Yanında oturan Sevil Sevimli, hem dostu hem de çevirmeni
olur. Sevil de benzer bir hikâyeye sahiptir: 2012’de Türkiye’ye öğrenci
değişimiyle gittiğinde tutuklanır, “terör örgütü üyeliği”yle suçlanır.
Fransa’ya döndüğünde politik tutuklularla ilgilenmeye başlar, Zehra’ya ilk
mektubunu gönderir. Cezaevinden çıkınca tanışırlar, dostlukları başlar.
Zehra 26 Mayıs’ta gözaltına alınarak Oissel’deki geri
gönderme merkezine konur. Haberi alan Sevil, Lyon’dan Paris’e trenle koşar.
Almanya’daki destekçiler de hemen yola çıkar.
“Ertesi sabah, valilik önünde 20 kişilik bir eylem yaptık,”
diyor.
Zehra, destek telefonlarıyla yeniden güç bulur. “Bedenimin
her hücresinde bu sevgiyi hissettim.”
Geri gönderme merkezindeki diğer kadınların, onun sahip
olduğu destek ağına sahip olmadığını fark eder.

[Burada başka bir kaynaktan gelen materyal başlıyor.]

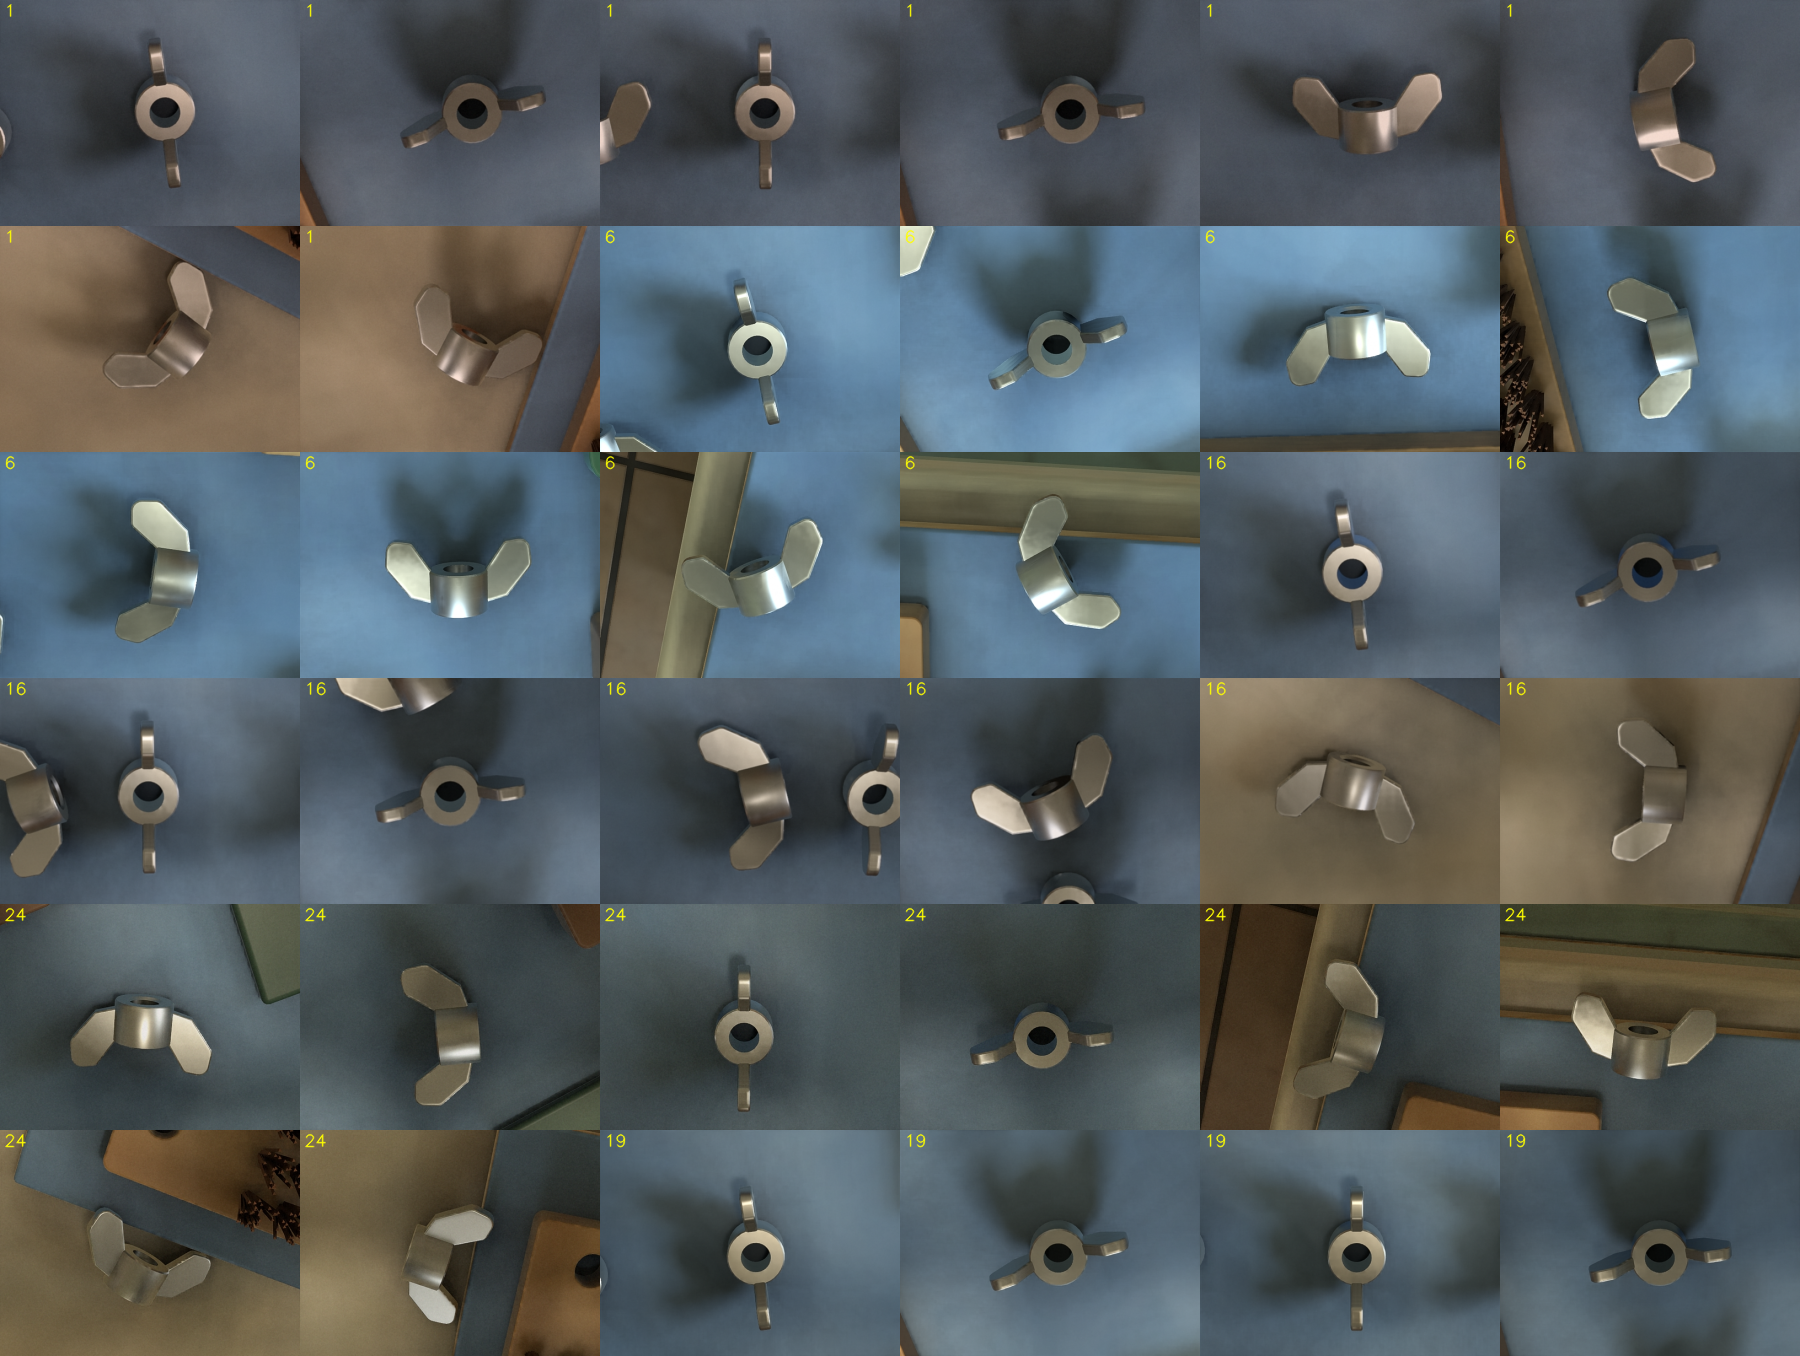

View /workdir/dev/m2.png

“Barınma belgesi bazılarında günlerce sürüyordu; bense bir
saatte getirtiyordum. Solun bir parçası olmanın, örgütlü olmanın ne kadar
önemli olduğunu anladım. Bu durumda insan kendini hiç gibi hissediyor ama ben
güçlü hissettim.”
“Ne olursa olsun mücadeleye devam edeceğim. Başarırsam,
başkalarına da güç verebilirim.”
Zehra Kurtay’ın OQTF’ye ve sınır dışı kararına karşı açtığı
dava 18 Haziran Çarşamba günü Melun İdare Mahkemesi’nde görülecek. Destekçileri
saat 09:30’da mahkeme binası önünde toplanacak.